Dramat Shannen Doherty. Aktorka przegrała walkę z rakiem? "Przerzuty do mózgu" [WIDEO]
Shannen Doherty przekazała nowe informacje dotyczące stanu swojego zdrowia. Niestety, wieści są bardzo złe, aktorka poinformowała przerzutach, które lekarze wykryli w jej mózgu. Czy jest za późno, żeby pomóc gwieździe?

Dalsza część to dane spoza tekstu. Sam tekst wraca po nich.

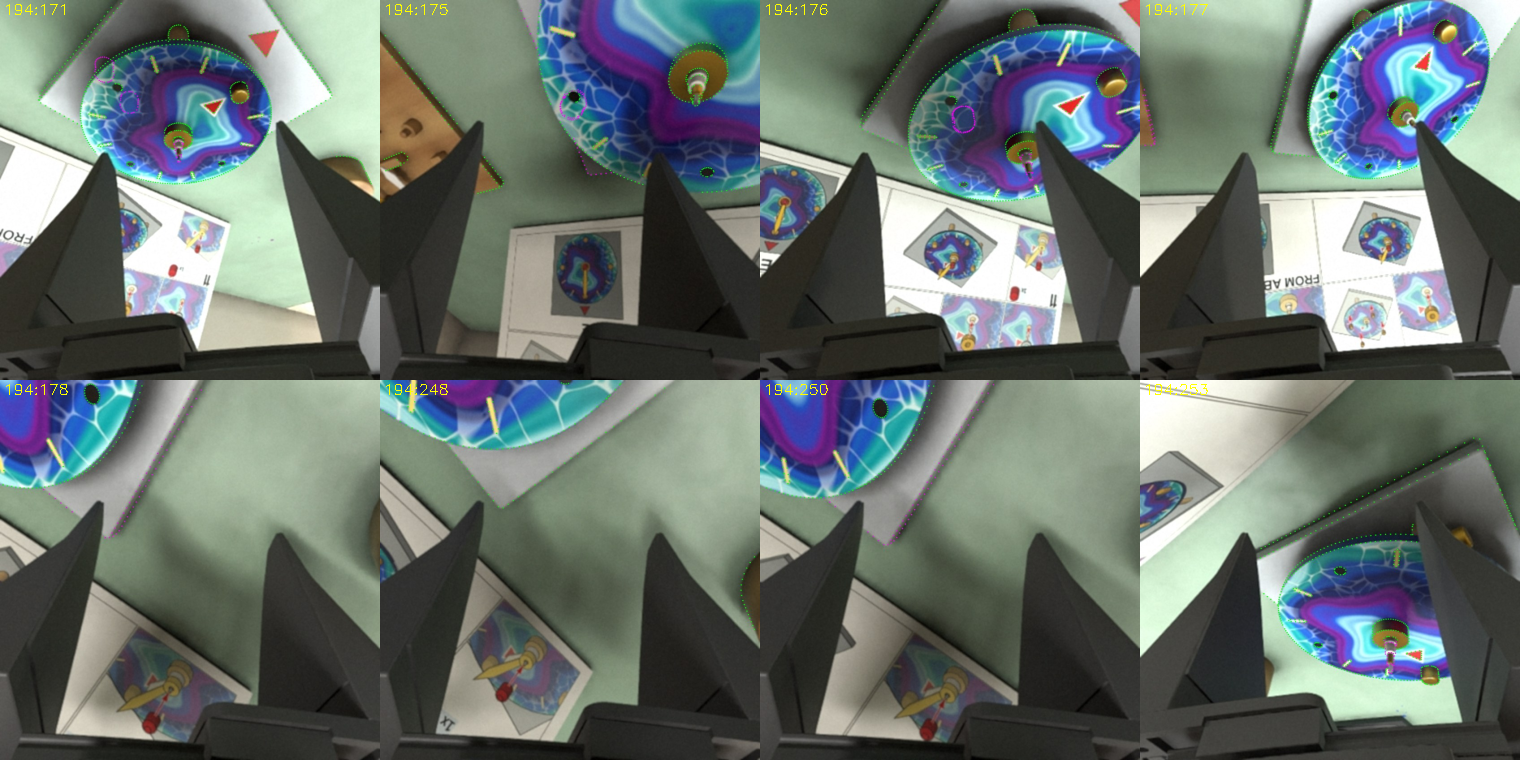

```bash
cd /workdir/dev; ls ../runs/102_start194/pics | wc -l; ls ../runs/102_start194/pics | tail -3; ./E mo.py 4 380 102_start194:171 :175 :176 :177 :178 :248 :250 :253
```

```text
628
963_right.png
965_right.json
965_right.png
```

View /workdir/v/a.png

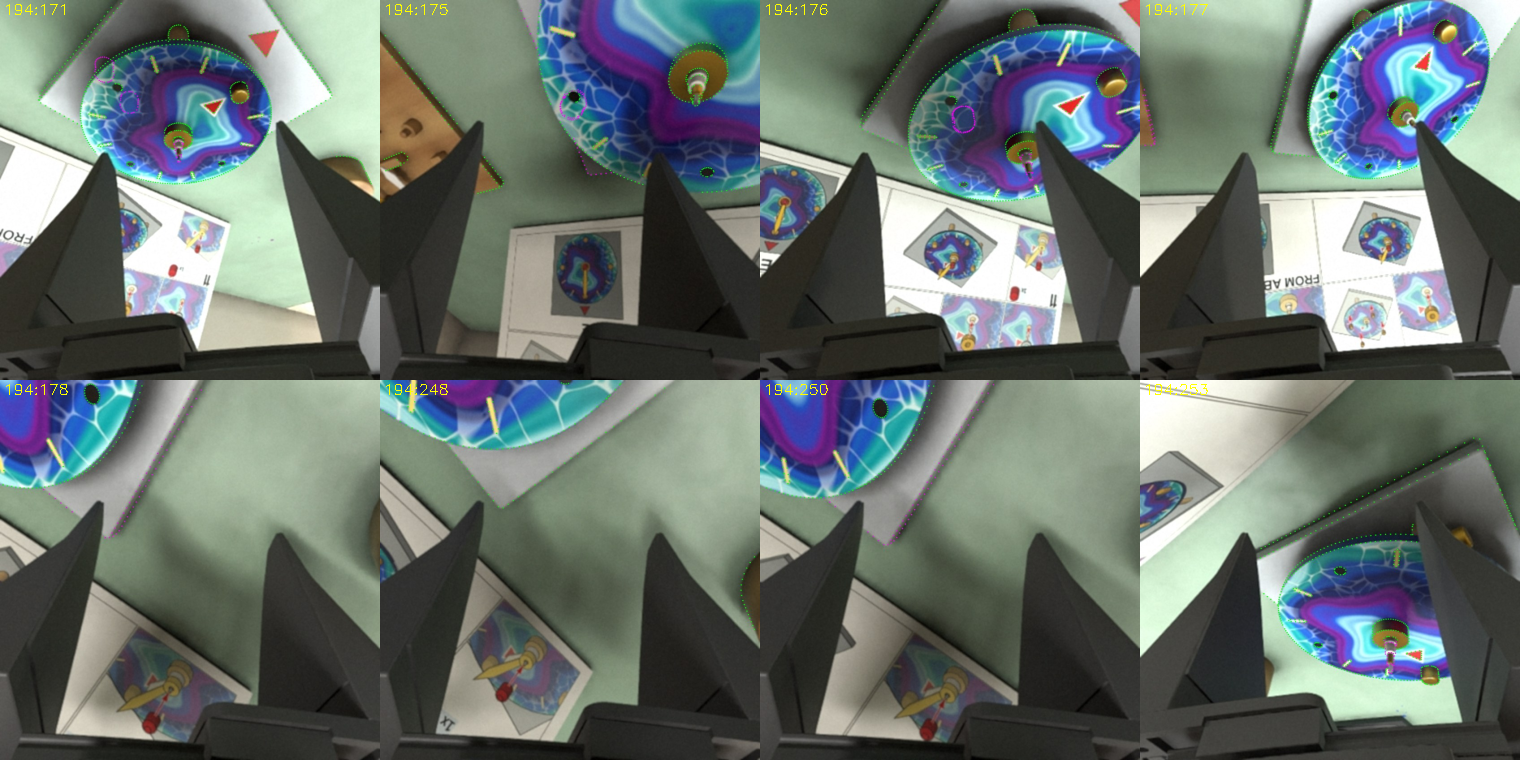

Shannen Doherty to popularna amerykańska aktorka, doskonale znana widzom z roli Brendy Walsh w kultowym serialu " Beverly Hills, 90210". Mogliśmy oglądać ją także w takich hitach jak "Czarodziejki", "Szczury z supermarketu" i "Domek na prerii". Niestety, obecnie o gwieździe mówi się najczęściej w związku ze stale pogarszającym się stanem jej zdrowia. W 2015 roku zdiagnozowano u niej raka piersi. Ciężka walka o powrót do zdrowia zdaje się na nic, Shannen poinformowała za pośrednictwem mediów społecznościowych, że lekarze odkryli kolejne przerzuty nowotworu.
Shannen Doherty walczy z rakiem. Aktorka poinformowała o przerzutach do mózgu
Shannen Doherty ma za sobą podwójną mastektomię, poddawała się także chemioterapii i radioterapii. W 2017 rok poinformowała o remisji nowotworu. Niestety, po trzech latach rak ponownie dał o sobie znać. Na profilu aktorki na Instagramie pojawiło się nagranie ze szpitala i wpis, w którym poinformowała, że lekarze wykryli przerzuty do mózgu. Gwiazda "Beverly Hills" nie ukrywa, że jest przerażona.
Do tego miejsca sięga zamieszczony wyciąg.